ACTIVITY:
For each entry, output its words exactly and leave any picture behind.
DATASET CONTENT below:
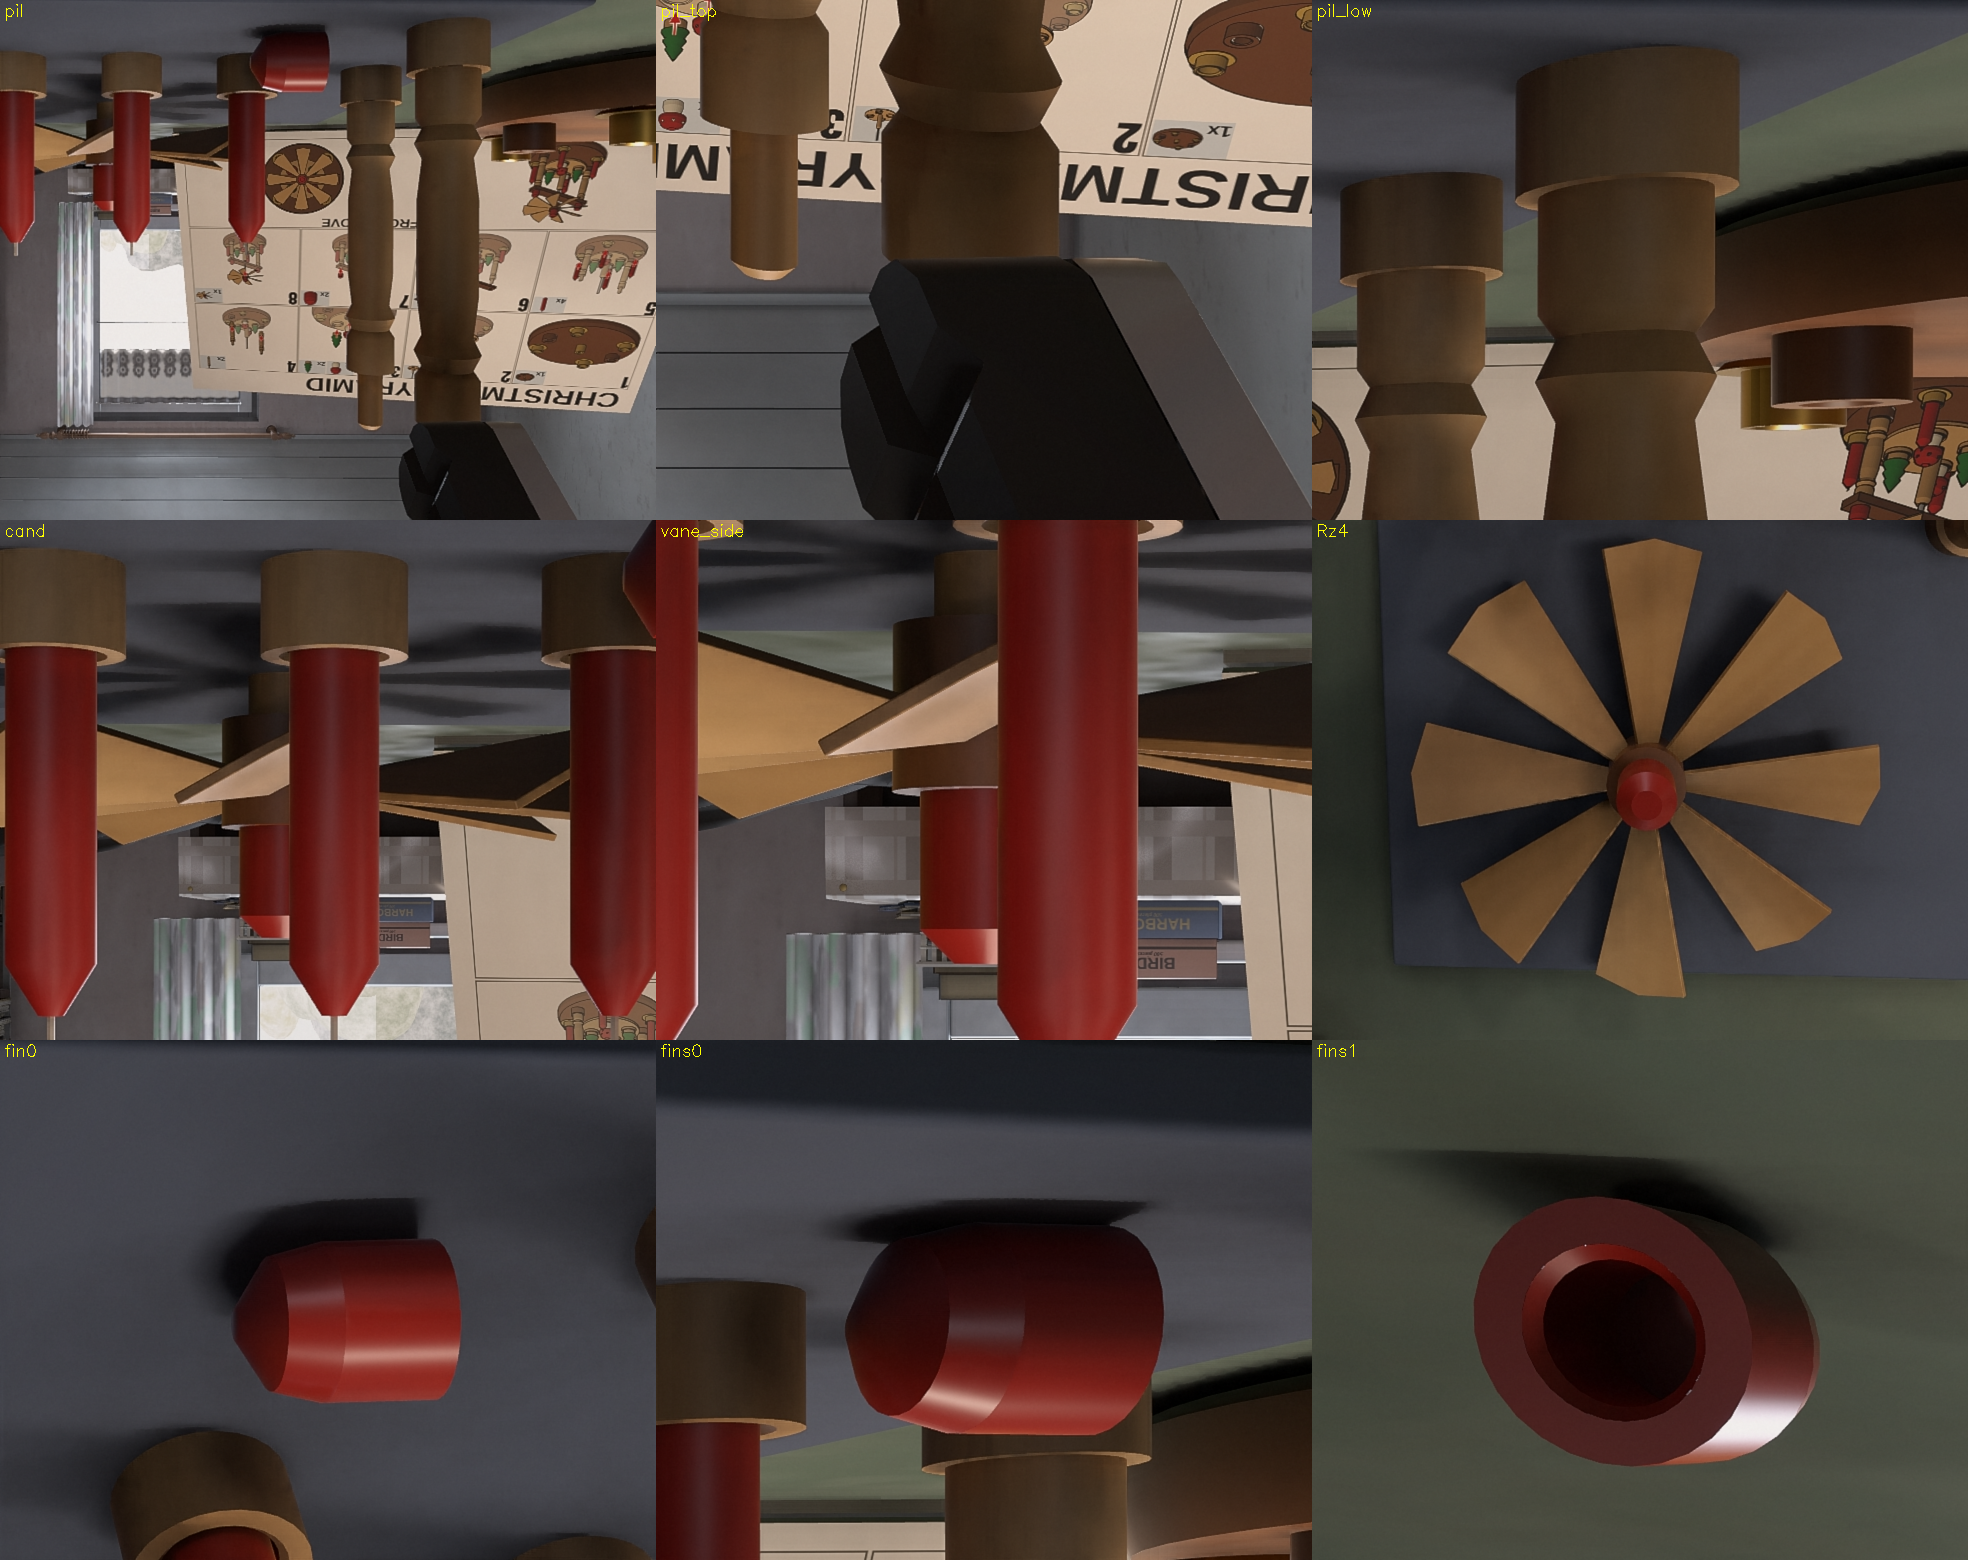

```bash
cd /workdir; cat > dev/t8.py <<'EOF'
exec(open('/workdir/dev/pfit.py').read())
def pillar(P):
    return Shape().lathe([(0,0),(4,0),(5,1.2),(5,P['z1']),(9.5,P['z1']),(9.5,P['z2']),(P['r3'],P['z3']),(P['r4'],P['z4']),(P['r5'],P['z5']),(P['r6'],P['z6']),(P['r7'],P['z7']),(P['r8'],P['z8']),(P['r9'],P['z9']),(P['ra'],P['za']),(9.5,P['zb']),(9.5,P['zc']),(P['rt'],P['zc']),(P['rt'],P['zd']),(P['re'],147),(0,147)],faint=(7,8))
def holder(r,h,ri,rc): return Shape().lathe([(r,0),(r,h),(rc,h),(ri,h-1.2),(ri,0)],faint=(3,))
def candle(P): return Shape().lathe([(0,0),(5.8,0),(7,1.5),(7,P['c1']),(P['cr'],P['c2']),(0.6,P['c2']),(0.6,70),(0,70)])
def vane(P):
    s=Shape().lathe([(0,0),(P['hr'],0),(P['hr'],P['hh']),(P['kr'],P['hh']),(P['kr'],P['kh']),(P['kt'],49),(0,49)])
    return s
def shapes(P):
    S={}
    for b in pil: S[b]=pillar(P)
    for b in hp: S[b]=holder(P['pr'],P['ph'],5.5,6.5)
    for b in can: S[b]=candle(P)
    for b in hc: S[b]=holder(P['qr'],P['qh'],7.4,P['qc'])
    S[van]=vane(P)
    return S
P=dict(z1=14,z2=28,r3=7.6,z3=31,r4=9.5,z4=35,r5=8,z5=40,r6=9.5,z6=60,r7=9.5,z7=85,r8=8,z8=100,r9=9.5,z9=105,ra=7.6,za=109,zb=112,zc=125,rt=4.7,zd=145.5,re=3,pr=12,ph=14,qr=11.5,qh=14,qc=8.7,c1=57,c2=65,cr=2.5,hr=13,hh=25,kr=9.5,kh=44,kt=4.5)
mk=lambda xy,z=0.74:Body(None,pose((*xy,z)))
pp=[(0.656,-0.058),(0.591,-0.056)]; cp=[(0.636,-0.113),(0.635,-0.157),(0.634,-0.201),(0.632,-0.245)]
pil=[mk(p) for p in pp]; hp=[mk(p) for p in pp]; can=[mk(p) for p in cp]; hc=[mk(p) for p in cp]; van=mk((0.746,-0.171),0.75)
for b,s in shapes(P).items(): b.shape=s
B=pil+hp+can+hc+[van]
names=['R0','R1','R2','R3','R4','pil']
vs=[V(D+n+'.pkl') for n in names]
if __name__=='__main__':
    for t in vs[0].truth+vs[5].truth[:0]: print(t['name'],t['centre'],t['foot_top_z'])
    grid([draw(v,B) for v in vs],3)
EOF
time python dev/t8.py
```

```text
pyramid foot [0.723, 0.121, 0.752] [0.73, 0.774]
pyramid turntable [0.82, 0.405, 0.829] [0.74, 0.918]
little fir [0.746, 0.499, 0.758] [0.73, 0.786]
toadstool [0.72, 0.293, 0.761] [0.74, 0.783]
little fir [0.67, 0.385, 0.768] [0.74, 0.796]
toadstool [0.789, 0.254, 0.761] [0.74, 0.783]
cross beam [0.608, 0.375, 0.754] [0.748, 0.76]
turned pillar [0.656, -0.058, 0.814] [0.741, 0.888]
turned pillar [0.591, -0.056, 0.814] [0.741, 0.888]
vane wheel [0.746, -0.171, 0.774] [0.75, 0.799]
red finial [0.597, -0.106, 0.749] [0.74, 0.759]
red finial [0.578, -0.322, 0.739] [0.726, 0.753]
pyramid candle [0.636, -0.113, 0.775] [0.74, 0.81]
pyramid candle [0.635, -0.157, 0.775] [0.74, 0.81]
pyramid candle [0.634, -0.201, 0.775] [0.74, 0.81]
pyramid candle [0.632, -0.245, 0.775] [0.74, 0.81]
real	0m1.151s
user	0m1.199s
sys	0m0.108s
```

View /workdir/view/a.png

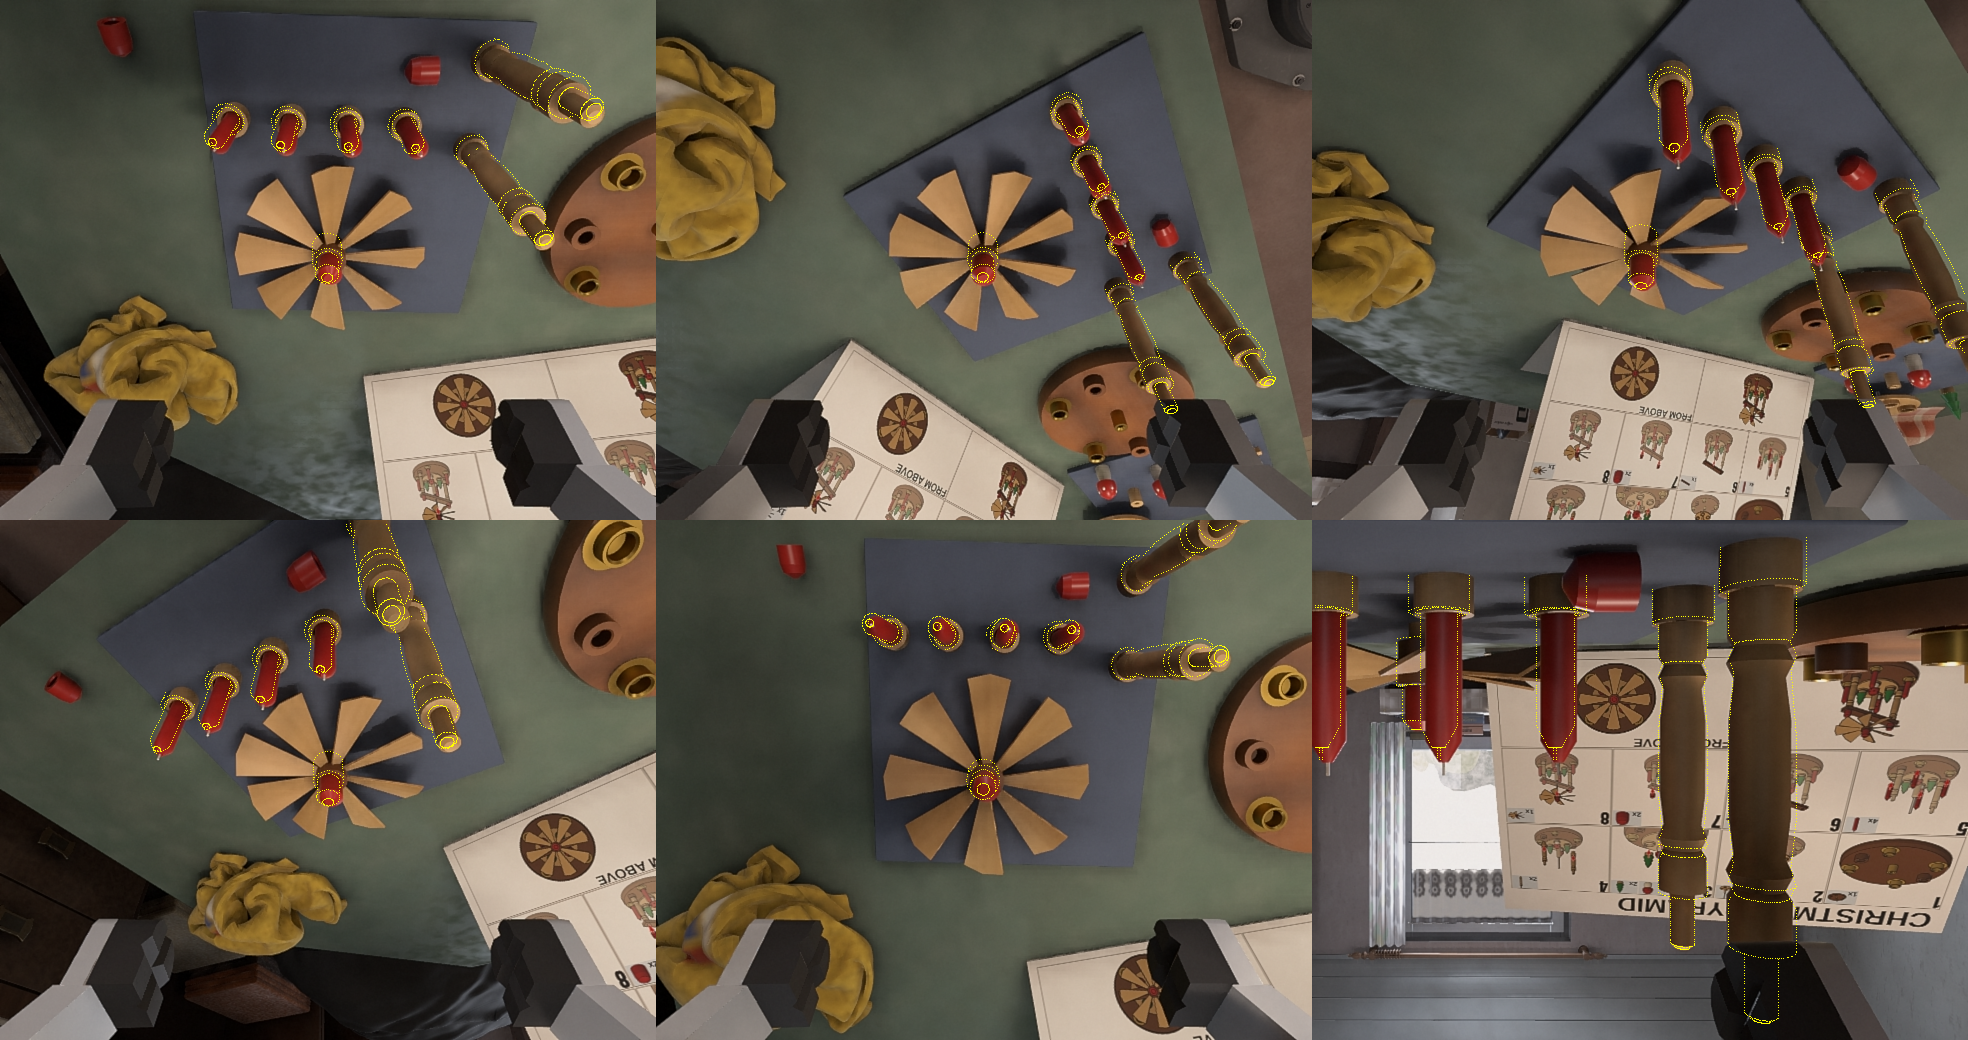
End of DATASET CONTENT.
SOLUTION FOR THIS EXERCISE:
```bash
cd /workdir; cat > dev/t8.py <<'EOF'
exec(open('/workdir/dev/pfit.py').read())
def pillar(P):
    return Shape().lathe([(0,0),(4,0),(5,1.2),(5,P['z1']),(9.5,P['z1']),(9.5,P['z2']),(P['r3'],P['z3']),(P['r4'],P['z4']),(P['r5'],P['z5']),(P['r6'],P['z6']),(P['r7'],P['z7']),(P['r8'],P['z8']),(P['r9'],P['z9']),(P['ra'],P['za']),(9.5,P['zb']),(9.5,P['zc']),(P['rt'],P['zc']),(P['rt'],P['zd']),(P['re'],147),(0,147)],faint=(7,8))
def holder(r,h,ri,rc): return Shape().lathe([(r,0),(r,h),(rc,h),(ri,h-1.2),(ri,0)],faint=(3,))
def candle(P): return Shape().lathe([(0,0),(5.8,0),(7,1.5),(7,P['c1']),(P['cr'],P['c2']),(0.6,P['c2']),(0.6,70),(0,70)])
def vane(P):
    s=Shape().lathe([(0,0),(P['hr'],0),(P['hr'],P['hh']),(P['kr'],P['hh']),(P['kr'],P['kh']),(P['kt'],49),(0,49)])
    return s
def shapes(P):
    S={}
    for b in pil: S[b]=pillar(P)
    for b in hp: S[b]=holder(P['pr'],P['ph'],5.5,6.5)
    for b in can: S[b]=candle(P)
    for b in hc: S[b]=holder(P['qr'],P['qh'],7.4,P['qc'])
    S[van]=vane(P)
    return S
P=dict(z1=14,z2=28,r3=7.6,z3=31,r4=9.5,z4=35,r5=8,z5=40,r6=9.5,z6=60,r7=9.5,z7=85,r8=8,z8=100,r9=9.5,z9=105,ra=7.6,za=109,zb=112,zc=125,rt=4.7,zd=145.5,re=3,pr=12,ph=14,qr=11.5,qh=14,qc=8.7,c1=57,c2=65,cr=2.5,hr=13,hh=25,kr=9.5,kh=44,kt=4.5)
mk=lambda xy,z=0.74:Body(None,pose((*xy,z)))
pp=[(0.656,-0.058),(0.591,-0.056)]; cp=[(0.636,-0.113),(0.635,-0.157),(0.634,-0.201),(0.632,-0.245)]
pil=[mk(p) for p in pp]; hp=[mk(p) for p in pp]; can=[mk(p) for p in cp]; hc=[mk(p) for p in cp]; van=mk((0.746,-0.171),0.75)
for b,s in shapes(P).items(): b.shape=s
B=pil+hp+can+hc+[van]
names=['R0','R1','R2','R3','R4','pil']
vs=[V(D+n+'.pkl') for n in names]
if __name__=='__main__':
    for t in vs[0].truth+vs[5].truth[:0]: print(t['name'],t['centre'],t['foot_top_z'])
    grid([draw(v,B) for v in vs],3)
EOF
time python dev/t8.py
```

```text
pyramid foot [0.723, 0.121, 0.752] [0.73, 0.774]
pyramid turntable [0.82, 0.405, 0.829] [0.74, 0.918]
little fir [0.746, 0.499, 0.758] [0.73, 0.786]
toadstool [0.72, 0.293, 0.761] [0.74, 0.783]
little fir [0.67, 0.385, 0.768] [0.74, 0.796]
toadstool [0.789, 0.254, 0.761] [0.74, 0.783]
cross beam [0.608, 0.375, 0.754] [0.748, 0.76]
turned pillar [0.656, -0.058, 0.814] [0.741, 0.888]
turned pillar [0.591, -0.056, 0.814] [0.741, 0.888]
vane wheel [0.746, -0.171, 0.774] [0.75, 0.799]
red finial [0.597, -0.106, 0.749] [0.74, 0.759]
red finial [0.578, -0.322, 0.739] [0.726, 0.753]
pyramid candle [0.636, -0.113, 0.775] [0.74, 0.81]
pyramid candle [0.635, -0.157, 0.775] [0.74, 0.81]
pyramid candle [0.634, -0.201, 0.775] [0.74, 0.81]
pyramid candle [0.632, -0.245, 0.775] [0.74, 0.81]
real	0m1.151s
user	0m1.199s
sys	0m0.108s
```

View /workdir/view/a.png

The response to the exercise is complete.